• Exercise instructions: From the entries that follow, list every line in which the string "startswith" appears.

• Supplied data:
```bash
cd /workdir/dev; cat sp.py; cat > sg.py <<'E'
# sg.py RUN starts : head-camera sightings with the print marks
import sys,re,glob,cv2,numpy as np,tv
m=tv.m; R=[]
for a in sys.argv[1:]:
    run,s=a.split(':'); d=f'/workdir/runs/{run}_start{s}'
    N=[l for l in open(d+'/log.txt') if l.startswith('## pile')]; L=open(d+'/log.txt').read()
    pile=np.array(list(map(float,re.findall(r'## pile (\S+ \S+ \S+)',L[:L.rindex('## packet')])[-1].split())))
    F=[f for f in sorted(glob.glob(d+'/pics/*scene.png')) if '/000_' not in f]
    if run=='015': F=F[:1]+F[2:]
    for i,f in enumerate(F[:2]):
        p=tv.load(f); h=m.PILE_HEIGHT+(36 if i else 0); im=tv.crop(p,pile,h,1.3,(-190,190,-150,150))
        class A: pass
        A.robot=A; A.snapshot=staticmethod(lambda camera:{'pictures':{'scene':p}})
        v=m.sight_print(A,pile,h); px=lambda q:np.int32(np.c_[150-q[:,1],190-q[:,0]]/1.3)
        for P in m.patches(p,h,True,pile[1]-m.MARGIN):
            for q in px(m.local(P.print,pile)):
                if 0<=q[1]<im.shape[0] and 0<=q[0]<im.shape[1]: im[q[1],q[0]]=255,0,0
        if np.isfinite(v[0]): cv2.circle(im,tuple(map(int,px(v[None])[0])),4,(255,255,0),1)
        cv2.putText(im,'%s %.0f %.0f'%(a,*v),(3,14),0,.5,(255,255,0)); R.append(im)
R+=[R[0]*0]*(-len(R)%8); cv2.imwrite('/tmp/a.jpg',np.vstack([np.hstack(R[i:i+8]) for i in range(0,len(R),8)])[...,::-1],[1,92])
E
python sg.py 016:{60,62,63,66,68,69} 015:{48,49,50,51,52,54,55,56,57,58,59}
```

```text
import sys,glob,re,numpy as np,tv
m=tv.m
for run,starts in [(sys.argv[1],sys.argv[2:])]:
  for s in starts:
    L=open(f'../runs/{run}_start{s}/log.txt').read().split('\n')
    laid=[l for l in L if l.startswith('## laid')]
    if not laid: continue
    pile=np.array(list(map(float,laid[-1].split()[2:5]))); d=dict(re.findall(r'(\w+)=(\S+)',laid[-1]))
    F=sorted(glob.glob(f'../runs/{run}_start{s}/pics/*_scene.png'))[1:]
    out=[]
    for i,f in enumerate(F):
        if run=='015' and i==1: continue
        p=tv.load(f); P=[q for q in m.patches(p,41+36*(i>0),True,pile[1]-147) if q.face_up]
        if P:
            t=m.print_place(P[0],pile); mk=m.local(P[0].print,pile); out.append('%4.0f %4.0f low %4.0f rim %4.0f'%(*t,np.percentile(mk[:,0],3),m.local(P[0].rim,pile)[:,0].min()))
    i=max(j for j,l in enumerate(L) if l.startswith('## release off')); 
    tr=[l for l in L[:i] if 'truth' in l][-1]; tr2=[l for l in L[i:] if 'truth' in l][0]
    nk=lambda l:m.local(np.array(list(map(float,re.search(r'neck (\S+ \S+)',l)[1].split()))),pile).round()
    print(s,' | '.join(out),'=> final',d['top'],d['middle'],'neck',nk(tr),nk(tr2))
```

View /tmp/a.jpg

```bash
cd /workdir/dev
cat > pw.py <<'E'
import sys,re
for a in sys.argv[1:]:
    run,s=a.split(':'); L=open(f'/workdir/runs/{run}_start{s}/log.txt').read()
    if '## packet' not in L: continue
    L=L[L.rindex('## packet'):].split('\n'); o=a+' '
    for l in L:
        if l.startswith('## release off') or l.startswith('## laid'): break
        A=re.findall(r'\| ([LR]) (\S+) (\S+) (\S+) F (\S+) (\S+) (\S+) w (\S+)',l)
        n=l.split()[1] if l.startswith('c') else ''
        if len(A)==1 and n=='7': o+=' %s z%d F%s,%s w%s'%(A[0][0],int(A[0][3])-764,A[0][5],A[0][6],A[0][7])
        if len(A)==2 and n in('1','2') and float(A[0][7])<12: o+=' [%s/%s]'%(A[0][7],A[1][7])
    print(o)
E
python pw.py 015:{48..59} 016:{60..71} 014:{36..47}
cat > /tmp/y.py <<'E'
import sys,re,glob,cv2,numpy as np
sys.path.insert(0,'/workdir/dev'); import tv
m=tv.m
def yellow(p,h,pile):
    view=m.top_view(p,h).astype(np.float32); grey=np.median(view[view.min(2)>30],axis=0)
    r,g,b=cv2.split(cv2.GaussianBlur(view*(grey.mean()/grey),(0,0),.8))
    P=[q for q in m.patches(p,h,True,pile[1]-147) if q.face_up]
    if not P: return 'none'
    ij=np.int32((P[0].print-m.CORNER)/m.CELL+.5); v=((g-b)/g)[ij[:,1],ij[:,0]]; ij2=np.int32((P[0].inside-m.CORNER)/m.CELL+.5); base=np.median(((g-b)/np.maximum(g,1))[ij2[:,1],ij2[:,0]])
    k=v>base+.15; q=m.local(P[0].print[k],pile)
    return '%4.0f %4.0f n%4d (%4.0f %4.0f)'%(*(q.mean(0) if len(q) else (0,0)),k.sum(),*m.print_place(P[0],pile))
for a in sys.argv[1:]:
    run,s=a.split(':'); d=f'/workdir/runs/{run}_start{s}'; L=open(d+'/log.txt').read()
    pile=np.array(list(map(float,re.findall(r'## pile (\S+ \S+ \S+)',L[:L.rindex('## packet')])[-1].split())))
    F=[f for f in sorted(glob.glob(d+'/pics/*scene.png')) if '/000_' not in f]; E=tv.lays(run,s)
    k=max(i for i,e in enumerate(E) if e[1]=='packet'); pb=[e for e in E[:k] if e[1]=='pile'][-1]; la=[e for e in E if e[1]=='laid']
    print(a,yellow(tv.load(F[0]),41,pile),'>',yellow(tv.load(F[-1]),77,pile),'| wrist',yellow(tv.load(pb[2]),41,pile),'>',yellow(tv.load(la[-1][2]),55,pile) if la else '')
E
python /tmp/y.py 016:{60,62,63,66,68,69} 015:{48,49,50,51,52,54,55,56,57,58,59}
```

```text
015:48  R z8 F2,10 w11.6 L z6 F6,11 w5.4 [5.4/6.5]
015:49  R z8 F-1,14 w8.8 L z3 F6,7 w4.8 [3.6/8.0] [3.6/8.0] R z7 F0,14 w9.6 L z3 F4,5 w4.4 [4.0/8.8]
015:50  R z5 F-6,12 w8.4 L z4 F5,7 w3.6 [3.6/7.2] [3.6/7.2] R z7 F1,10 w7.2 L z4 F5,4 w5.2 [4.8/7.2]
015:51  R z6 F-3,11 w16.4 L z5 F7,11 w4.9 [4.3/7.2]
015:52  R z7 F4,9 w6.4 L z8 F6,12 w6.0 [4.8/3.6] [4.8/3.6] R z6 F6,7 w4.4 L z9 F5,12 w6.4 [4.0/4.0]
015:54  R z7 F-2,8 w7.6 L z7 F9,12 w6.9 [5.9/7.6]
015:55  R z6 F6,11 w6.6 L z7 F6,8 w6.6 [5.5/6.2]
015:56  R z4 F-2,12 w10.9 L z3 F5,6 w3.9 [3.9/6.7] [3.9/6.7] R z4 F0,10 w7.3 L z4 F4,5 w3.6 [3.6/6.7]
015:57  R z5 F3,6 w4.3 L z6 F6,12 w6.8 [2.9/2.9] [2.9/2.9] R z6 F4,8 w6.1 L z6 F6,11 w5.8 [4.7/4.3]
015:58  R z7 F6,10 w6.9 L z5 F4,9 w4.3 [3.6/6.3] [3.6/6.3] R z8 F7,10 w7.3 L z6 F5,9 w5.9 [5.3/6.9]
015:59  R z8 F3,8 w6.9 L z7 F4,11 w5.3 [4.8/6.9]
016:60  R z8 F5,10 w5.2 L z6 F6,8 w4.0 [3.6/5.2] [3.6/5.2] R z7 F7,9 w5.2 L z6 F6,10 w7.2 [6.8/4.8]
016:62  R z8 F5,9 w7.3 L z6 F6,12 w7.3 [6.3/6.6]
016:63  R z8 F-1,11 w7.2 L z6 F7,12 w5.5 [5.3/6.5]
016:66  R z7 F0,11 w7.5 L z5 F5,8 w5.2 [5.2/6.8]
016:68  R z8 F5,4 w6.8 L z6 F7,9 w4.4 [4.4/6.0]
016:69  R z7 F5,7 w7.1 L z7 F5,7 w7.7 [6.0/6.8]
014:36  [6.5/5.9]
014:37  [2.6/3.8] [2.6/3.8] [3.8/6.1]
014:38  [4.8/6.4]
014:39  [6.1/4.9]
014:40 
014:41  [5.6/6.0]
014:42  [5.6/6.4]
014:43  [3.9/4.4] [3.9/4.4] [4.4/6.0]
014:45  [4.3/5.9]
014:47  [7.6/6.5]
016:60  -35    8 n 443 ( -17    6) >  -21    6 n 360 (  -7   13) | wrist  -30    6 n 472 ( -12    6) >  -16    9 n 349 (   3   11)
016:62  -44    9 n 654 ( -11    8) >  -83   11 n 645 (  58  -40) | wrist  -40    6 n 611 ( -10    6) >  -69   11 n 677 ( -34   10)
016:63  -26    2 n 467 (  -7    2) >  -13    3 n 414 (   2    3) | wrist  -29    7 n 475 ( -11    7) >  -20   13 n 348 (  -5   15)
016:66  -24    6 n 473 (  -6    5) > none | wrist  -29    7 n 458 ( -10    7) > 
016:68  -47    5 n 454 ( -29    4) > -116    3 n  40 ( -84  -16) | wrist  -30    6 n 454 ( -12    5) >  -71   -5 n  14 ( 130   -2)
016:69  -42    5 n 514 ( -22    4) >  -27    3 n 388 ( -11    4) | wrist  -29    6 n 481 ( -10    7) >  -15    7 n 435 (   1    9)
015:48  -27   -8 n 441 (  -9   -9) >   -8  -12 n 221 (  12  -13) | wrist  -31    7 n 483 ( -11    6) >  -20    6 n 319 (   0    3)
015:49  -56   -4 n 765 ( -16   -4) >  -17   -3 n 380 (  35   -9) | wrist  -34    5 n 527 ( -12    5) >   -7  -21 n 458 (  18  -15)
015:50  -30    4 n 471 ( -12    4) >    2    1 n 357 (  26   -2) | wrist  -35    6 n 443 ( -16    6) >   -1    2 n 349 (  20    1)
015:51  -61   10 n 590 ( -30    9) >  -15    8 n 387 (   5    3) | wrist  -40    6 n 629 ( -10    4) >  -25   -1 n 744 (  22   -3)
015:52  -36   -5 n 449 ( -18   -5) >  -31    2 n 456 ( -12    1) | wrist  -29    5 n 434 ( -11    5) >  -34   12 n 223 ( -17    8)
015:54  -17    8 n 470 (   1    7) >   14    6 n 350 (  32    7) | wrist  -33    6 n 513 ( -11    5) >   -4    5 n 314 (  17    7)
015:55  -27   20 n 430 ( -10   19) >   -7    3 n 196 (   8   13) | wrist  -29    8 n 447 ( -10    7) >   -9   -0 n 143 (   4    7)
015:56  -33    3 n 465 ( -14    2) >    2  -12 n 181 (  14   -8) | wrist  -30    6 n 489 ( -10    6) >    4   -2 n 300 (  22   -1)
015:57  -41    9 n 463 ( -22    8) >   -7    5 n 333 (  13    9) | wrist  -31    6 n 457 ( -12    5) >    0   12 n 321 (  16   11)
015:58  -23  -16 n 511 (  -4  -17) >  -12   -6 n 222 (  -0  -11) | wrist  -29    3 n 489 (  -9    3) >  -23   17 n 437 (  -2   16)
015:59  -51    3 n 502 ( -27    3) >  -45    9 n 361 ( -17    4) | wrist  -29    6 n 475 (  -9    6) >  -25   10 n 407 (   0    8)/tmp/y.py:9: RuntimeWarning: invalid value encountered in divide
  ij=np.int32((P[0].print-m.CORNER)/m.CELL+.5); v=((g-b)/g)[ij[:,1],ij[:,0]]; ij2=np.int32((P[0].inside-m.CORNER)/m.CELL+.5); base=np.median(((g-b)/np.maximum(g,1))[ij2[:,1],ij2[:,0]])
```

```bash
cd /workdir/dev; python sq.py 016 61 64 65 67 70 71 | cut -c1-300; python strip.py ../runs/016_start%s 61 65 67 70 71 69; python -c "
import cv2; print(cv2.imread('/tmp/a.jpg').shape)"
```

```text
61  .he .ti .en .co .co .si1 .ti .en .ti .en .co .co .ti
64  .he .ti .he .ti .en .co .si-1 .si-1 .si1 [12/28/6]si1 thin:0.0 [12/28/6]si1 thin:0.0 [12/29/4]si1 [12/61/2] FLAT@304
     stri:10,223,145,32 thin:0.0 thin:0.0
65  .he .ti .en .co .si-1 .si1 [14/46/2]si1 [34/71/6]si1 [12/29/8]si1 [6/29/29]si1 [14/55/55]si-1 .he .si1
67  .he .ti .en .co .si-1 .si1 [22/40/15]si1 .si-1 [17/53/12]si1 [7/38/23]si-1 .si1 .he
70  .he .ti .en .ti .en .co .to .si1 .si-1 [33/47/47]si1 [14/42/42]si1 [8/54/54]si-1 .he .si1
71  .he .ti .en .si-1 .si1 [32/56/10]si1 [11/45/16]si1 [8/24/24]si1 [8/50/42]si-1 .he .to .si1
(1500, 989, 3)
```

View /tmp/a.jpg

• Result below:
    N=[l for l in open(d+'/log.txt') if l.startswith('## pile')]; L=open(d+'/log.txt').read()
    laid=[l for l in L if l.startswith('## laid')]
    i=max(j for j,l in enumerate(L) if l.startswith('## release off')); 
        if l.startswith('## release off') or l.startswith('## laid'): break
        n=l.split()[1] if l.startswith('c') else ''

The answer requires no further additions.